4. Finally, we note the absence of FP16 in recent LLM training. Although early models such as OPT used FP16 with scaling factors for model training, nearly all LLMs made public within the last two years have used mixed-precision BF16 for training despite BF16 having three fewer mantissa bits and thus providing lower resolution. Though this only constitutes circumstantial evidence, the transition from FP16 to BF16, despite the former’s superior resolution, strongly suggests that large models are still prone to instabilities, even when scaling is applied. When considering that both E4M3 and E5M2 have less expressive capacity than FP16, we believe that a rigorous investigation of training robustness is due.

Questions:

1. The considerable divergence in loss curves for FP8 training that arises depending on whether the LM head is included or excluded indicates the importance of even small errors at the output logits. This is in line with previous work on post-training quantization, which has found that the embedding layer and the final projection layer, which are sometimes tied together, are highly sensitive to quantization.

2. In Figure 6 of our work, we compare applying MS-AMP to the model excluding the LM head in red and show the baseline BF16 results in blue.
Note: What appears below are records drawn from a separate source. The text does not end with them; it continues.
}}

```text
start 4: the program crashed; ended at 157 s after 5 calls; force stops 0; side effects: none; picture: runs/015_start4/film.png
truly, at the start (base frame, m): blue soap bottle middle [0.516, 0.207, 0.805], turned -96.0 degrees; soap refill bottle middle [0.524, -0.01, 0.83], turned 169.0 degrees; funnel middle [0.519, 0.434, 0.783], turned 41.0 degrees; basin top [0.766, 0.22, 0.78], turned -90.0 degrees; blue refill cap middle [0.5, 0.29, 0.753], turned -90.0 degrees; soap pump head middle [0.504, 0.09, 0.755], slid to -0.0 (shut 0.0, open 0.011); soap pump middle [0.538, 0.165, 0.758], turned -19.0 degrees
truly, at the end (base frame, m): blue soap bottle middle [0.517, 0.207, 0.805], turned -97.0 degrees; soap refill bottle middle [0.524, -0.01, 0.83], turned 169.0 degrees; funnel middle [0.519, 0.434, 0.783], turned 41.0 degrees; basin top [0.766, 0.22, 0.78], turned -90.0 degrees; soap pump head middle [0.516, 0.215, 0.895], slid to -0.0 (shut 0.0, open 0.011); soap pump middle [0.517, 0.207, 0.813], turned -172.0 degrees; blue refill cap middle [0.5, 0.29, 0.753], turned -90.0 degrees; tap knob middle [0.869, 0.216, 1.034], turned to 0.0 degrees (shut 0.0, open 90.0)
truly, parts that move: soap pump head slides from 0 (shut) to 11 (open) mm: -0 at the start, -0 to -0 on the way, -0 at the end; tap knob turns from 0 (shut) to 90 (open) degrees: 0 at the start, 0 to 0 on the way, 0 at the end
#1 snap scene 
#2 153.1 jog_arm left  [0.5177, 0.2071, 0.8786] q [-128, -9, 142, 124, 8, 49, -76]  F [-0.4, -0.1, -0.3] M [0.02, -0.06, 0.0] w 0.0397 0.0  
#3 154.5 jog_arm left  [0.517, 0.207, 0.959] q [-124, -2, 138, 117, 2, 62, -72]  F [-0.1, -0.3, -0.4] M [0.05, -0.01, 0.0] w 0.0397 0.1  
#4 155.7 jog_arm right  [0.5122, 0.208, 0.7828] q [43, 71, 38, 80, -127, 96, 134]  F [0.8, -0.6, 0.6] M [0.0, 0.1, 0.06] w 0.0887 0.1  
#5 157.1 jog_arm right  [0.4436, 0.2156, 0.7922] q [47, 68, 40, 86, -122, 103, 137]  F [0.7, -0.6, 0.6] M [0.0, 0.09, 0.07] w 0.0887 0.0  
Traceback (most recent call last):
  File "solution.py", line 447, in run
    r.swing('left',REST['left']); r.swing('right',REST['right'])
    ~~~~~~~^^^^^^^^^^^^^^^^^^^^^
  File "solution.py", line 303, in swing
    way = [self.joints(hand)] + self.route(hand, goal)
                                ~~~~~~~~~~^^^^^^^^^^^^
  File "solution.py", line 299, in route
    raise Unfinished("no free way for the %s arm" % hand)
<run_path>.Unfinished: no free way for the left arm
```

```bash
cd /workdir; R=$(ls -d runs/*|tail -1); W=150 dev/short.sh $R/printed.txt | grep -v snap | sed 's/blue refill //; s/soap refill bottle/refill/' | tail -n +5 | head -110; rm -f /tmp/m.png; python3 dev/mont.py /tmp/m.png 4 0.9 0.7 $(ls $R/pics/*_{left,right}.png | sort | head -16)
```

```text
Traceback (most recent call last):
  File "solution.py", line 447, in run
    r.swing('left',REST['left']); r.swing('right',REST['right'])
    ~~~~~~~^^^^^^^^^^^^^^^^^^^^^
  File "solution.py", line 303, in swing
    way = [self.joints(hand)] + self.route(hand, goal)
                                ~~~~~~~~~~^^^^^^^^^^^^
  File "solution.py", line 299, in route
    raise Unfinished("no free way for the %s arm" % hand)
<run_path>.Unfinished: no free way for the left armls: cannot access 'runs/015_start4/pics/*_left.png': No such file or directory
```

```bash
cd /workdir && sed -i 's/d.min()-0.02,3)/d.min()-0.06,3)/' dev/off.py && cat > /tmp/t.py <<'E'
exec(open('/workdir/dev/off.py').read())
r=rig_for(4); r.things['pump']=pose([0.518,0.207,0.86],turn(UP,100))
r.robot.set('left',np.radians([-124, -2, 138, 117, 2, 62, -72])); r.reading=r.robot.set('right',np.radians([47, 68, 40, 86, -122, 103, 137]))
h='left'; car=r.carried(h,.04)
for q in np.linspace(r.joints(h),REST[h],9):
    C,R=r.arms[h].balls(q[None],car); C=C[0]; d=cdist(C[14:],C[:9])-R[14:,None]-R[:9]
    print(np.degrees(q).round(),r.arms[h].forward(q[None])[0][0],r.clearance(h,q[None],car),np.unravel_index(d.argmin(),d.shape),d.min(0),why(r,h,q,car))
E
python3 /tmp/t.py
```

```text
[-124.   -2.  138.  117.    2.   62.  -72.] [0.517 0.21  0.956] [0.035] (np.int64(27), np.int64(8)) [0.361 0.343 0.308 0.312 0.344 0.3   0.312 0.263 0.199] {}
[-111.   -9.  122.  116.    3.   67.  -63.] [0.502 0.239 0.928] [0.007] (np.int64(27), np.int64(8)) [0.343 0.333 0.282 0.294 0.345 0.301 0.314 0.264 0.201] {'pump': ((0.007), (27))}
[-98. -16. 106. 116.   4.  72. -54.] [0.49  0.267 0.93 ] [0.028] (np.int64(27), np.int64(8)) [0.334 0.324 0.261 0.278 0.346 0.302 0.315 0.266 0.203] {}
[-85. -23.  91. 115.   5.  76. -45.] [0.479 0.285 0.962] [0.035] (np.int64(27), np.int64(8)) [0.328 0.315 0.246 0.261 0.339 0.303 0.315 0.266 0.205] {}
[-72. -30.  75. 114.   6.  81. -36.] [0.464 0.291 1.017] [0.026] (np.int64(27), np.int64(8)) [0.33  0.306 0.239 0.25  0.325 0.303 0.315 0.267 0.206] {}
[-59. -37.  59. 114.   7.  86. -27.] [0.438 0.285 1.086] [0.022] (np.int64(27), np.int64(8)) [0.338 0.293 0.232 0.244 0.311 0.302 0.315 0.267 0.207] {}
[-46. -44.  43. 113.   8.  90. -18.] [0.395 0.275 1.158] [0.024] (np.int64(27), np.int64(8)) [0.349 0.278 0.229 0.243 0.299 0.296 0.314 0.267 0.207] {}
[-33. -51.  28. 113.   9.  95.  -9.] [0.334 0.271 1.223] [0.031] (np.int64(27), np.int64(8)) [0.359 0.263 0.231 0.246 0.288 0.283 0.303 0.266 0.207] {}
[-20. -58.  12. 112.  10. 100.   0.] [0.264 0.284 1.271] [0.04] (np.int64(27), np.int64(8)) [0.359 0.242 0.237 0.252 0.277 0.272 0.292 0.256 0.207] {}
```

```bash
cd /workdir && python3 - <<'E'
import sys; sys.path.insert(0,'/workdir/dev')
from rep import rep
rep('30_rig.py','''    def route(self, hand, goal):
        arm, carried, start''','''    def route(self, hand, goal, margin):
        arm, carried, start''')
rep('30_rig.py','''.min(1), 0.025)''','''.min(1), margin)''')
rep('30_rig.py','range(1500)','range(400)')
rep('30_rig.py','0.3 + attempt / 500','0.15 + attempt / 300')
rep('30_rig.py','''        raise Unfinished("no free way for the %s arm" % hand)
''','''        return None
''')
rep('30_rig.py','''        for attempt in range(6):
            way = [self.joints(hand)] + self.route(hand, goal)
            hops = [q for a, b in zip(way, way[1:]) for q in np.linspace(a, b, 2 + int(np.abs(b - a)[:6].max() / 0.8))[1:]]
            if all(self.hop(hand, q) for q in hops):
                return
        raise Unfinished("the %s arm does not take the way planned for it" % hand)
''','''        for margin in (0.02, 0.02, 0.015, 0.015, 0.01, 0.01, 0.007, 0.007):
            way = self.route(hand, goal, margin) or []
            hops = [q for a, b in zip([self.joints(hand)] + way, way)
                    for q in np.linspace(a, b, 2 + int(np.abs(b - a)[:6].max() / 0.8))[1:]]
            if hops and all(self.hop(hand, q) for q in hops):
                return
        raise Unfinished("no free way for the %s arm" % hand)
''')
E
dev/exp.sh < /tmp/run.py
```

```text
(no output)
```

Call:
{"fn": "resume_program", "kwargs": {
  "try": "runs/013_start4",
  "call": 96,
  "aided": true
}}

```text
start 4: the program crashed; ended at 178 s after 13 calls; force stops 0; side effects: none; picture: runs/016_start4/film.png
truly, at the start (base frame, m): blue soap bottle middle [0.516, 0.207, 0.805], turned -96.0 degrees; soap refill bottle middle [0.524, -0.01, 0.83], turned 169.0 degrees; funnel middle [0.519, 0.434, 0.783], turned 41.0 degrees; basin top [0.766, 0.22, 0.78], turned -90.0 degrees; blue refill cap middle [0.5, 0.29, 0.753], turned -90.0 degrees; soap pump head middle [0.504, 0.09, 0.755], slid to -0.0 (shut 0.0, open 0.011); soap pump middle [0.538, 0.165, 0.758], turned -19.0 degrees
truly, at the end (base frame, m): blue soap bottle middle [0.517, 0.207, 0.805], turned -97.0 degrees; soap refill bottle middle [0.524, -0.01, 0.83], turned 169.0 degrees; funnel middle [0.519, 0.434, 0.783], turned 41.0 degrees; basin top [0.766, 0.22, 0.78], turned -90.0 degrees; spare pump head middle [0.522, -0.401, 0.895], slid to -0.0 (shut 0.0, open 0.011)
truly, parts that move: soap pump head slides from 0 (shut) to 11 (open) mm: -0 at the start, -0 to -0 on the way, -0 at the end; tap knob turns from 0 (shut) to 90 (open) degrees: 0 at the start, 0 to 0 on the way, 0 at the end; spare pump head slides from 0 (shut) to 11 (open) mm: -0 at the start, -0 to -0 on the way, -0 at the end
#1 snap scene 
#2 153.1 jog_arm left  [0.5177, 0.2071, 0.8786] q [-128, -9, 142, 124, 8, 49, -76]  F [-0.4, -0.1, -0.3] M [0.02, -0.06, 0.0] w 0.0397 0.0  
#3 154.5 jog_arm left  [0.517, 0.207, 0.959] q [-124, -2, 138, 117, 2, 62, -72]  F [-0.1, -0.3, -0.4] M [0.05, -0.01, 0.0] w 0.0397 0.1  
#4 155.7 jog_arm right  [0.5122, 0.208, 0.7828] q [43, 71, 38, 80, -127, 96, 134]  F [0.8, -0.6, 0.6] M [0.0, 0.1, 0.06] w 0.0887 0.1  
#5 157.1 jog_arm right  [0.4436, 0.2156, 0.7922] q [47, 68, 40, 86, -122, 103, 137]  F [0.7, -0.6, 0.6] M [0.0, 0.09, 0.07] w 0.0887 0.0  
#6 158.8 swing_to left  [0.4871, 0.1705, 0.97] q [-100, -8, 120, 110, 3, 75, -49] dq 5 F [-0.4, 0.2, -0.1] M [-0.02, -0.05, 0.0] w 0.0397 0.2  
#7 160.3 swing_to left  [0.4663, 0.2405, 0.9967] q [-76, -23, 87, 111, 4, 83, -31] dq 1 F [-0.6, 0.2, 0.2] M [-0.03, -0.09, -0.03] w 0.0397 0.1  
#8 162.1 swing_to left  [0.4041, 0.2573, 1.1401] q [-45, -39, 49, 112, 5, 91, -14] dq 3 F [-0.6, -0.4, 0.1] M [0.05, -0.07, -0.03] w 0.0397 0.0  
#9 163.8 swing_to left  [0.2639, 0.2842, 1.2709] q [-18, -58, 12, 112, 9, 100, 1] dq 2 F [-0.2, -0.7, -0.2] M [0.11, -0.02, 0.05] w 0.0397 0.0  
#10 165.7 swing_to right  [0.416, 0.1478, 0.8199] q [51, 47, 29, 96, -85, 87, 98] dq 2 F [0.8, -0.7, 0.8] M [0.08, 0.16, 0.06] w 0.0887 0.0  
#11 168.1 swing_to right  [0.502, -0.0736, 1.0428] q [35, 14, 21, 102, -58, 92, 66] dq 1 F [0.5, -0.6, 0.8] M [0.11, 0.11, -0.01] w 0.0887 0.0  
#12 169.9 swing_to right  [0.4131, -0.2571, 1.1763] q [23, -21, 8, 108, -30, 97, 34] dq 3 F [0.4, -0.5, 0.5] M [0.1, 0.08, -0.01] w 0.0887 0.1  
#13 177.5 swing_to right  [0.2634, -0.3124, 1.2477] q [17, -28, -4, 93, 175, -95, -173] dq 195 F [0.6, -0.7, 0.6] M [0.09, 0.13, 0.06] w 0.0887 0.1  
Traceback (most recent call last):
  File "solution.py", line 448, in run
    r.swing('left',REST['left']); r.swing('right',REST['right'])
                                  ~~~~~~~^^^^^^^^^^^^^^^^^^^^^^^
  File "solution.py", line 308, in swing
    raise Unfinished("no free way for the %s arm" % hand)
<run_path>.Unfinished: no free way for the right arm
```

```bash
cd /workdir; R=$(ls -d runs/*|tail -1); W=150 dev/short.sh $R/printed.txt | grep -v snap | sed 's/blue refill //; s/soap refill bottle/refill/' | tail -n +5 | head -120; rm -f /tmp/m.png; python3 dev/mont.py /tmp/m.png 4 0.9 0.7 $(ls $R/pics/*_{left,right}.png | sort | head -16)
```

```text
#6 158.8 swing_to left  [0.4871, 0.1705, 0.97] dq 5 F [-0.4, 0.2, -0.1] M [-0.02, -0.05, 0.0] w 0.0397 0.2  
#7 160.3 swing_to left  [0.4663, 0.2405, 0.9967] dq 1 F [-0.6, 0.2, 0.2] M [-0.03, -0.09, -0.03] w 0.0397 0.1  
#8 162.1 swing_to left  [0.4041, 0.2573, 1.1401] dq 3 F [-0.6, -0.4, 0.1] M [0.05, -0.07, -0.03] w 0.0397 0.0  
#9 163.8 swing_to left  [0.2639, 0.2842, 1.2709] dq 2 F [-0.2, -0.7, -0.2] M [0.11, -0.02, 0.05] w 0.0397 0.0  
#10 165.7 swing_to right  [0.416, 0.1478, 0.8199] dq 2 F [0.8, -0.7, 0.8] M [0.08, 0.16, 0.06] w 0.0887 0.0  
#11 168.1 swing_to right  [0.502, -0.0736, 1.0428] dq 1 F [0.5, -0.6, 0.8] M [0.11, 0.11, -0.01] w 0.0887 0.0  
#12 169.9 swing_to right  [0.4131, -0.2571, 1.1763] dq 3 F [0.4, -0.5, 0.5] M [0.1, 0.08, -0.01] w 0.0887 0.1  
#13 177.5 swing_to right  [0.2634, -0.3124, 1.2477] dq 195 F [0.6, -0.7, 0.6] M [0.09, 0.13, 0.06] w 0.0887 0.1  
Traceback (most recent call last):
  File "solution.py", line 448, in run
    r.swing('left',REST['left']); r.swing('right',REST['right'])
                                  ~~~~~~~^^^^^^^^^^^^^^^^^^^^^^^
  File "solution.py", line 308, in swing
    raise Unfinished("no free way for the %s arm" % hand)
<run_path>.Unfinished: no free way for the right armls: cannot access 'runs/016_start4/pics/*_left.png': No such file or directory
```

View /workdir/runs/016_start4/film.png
As indicated by the black horizontal line, the training loss of the model trained using MS-AMP does not converge to the same level, even after 6 times the number of training steps. This indicates, at least for the conditions examined in Figure 6, that FP8 is less capable of training convergence than BF16. In additional experiments conducted for the review, we find that when a “cleaner” dataset, namely the FineWeb Edu dataset, is used, this divergence disappears, strengthening our claim that FP8 narrows the hyper-parameter space where stable training can occur.

3. Although we were unable to find specific threshold values where model collapse suddenly occurs, we were able to confirm that the sharpness is a valid indicator of training instability. In the reply to all reviewers, we find that the loss landscape sharpness decreases when we train a model that has already been trained in low precision in the original BF16. We summarize the results in the attached table.

4. The experiments for E8M5 help demonstrate one of the conditions that can reveal the hidden instability of reduced-precision training, namely, increased sensitivity to learning rate changes. Although it may be possible to find the optimal learning rate for each model and dataset, we argue that reduced-precision methods, even if they work well under best-case scenarios, are more sensitive to the choice of hyper-parameters, which can be very expensive to find for LLMs.